In 2011 the first wave of the Baby Boomer population turned 65 and began its further impact on society in ways that have never before been experienced. The power of this generation is in its numbers. The effects it has had, and will continue to have, not only in America but around the world, are astronomical.
By some accounts, Baby Boomers, those born between the years of 1946 to 1964 are 78 million strong. Apparently, the phrase was coined after World War II ended in 1945. It is believed by many historians that in 1946 people were so happy that the war was ended that over 3 million babies were born that year, which was 20% more births than in 1945.
Between 1946 and 1964, when the boom began to taper off, it is estimated that over 78 million babies were born in the United States alone. This is the first generation where members married later, began having children later and spent generously on themselves. Women of this demographic were the first to eventually be accepted into the corporate world of men. Although in the beginning they encountered the proverbial ‘Glass Ceiling'; they managed to excel above it. Gone were the role models of ‘Ozzie and Harriet’, ‘Leave it to Beaver’ and ‘I Love Lucy’!
This demographic is passionate and accustomed to addressing challenges head-on. For example, Boomers were the first generation in history to stimulate a social upheaval with their rise against oppression in the 1960s. They were an essential element in the Civil Rights movement and instrumental in ending the Vietnam War.

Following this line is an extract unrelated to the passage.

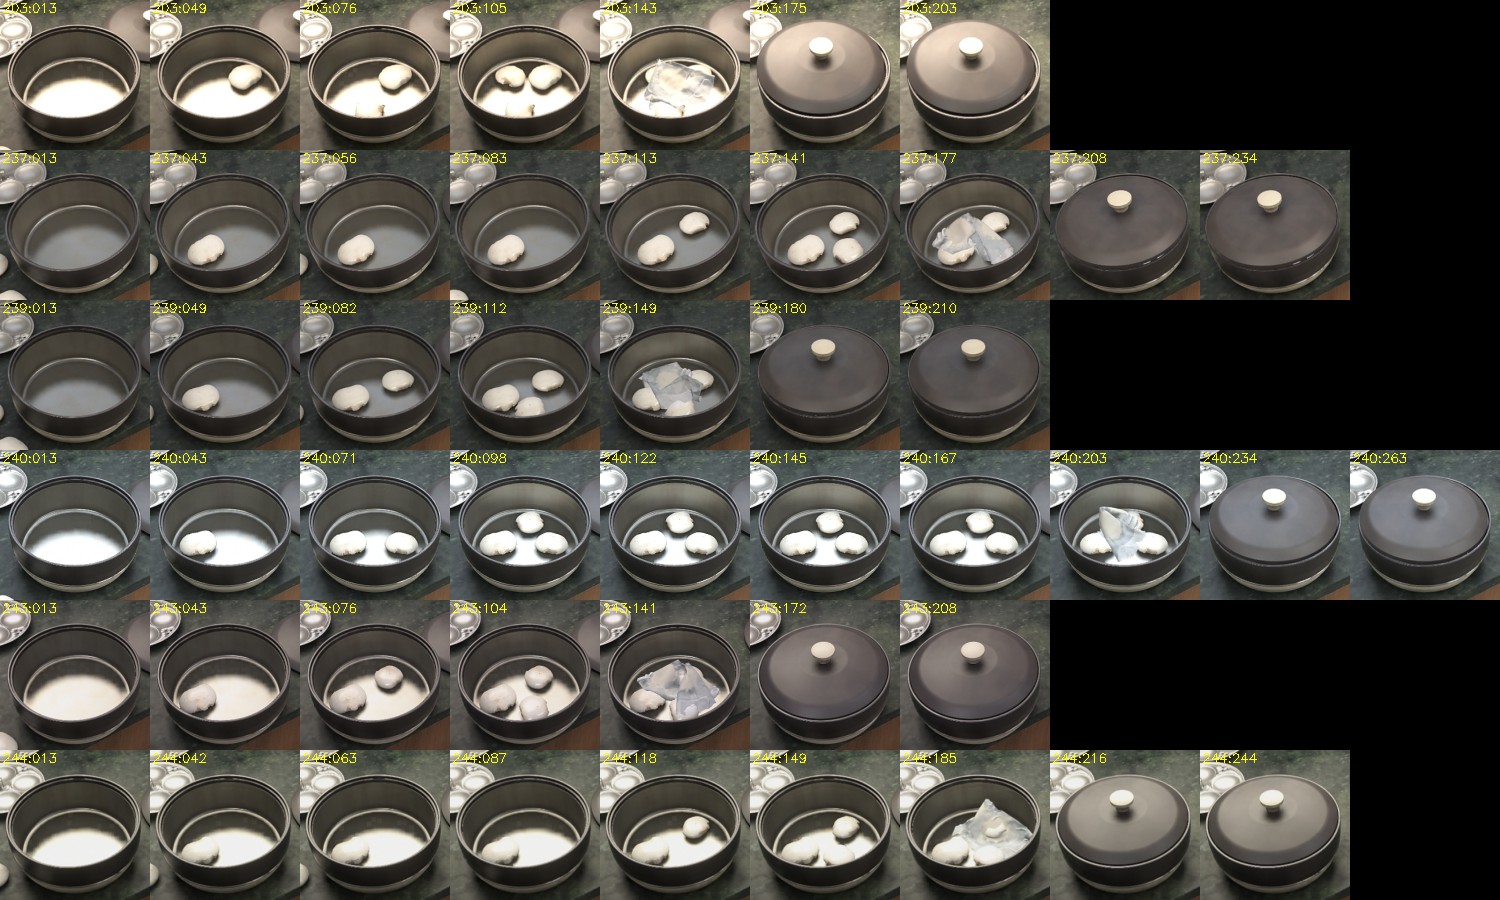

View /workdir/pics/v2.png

Some reports suggest that Boomers think of themselves as the ‘Ageless Generation’ and will reinvent themselves in order to continue to matter. Future trends for Baby Boomers propose that this generation will remain active even during their retirement years. Members of the Baby Boomer Generation recognize and acknowledge the need to be more independent and develop ways to capitalize on their talents, abilities, and creativity. Otherwise they run the risk of entering retirement and becoming bored because there is too much time with very little or no purpose.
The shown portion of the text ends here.